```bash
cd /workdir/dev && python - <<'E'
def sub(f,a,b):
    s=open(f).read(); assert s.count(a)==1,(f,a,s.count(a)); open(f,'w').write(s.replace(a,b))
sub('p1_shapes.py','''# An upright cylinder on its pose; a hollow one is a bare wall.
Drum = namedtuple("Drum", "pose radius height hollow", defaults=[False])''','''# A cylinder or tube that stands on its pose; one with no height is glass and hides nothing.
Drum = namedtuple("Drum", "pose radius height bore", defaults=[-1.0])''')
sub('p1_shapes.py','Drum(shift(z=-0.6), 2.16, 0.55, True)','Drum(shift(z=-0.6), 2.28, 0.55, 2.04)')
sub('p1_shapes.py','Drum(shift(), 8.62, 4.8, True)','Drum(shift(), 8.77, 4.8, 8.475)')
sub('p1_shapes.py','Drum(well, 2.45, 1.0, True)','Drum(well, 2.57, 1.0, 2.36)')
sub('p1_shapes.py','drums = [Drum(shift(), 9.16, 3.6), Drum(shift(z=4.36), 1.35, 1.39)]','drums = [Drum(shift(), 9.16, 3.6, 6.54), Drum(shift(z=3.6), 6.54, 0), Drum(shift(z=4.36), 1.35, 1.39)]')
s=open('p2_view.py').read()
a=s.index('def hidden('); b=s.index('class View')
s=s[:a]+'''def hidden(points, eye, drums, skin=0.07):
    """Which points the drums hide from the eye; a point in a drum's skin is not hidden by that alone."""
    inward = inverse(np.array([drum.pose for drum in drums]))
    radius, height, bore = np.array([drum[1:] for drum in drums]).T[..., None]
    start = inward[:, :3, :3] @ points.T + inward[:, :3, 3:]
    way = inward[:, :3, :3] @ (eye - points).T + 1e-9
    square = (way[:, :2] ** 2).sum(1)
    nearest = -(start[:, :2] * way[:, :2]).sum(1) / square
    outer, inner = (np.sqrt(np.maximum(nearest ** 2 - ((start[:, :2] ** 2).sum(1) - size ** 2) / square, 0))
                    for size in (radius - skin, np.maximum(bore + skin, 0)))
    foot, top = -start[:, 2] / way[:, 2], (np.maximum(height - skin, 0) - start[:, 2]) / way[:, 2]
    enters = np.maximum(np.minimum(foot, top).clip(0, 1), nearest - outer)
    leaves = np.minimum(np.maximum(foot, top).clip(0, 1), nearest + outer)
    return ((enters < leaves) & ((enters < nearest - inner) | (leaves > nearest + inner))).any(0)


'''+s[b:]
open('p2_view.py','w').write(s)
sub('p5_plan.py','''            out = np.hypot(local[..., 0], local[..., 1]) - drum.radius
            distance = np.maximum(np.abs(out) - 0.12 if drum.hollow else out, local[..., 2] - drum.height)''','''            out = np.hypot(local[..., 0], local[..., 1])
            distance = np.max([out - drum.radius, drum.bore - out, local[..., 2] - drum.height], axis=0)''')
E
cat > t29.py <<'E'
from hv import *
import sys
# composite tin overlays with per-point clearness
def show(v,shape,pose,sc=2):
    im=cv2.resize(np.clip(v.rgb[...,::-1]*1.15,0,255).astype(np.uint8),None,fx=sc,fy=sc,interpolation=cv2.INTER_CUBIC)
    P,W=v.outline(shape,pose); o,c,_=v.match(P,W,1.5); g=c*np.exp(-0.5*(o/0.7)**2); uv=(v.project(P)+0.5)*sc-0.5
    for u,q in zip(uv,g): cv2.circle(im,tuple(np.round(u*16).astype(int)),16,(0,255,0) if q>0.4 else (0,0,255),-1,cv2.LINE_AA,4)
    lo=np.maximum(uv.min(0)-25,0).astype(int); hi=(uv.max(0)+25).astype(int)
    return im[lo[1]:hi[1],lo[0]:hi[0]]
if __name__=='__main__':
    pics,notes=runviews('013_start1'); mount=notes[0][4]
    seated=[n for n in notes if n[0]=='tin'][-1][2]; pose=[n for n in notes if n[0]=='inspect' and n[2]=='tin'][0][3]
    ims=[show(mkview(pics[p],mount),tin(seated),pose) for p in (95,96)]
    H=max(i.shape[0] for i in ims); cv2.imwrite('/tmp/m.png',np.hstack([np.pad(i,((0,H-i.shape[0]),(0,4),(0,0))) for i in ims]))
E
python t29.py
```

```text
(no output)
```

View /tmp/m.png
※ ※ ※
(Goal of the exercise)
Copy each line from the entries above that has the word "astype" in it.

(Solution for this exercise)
    im=cv2.resize(np.clip(v.rgb[...,::-1]*1.15,0,255).astype(np.uint8),None,fx=sc,fy=sc,interpolation=cv2.INTER_CUBIC)
    for u,q in zip(uv,g): cv2.circle(im,tuple(np.round(u*16).astype(int)),16,(0,255,0) if q>0.4 else (0,0,255),-1,cv2.LINE_AA,4)
    lo=np.maximum(uv.min(0)-25,0).astype(int); hi=(uv.max(0)+25).astype(int)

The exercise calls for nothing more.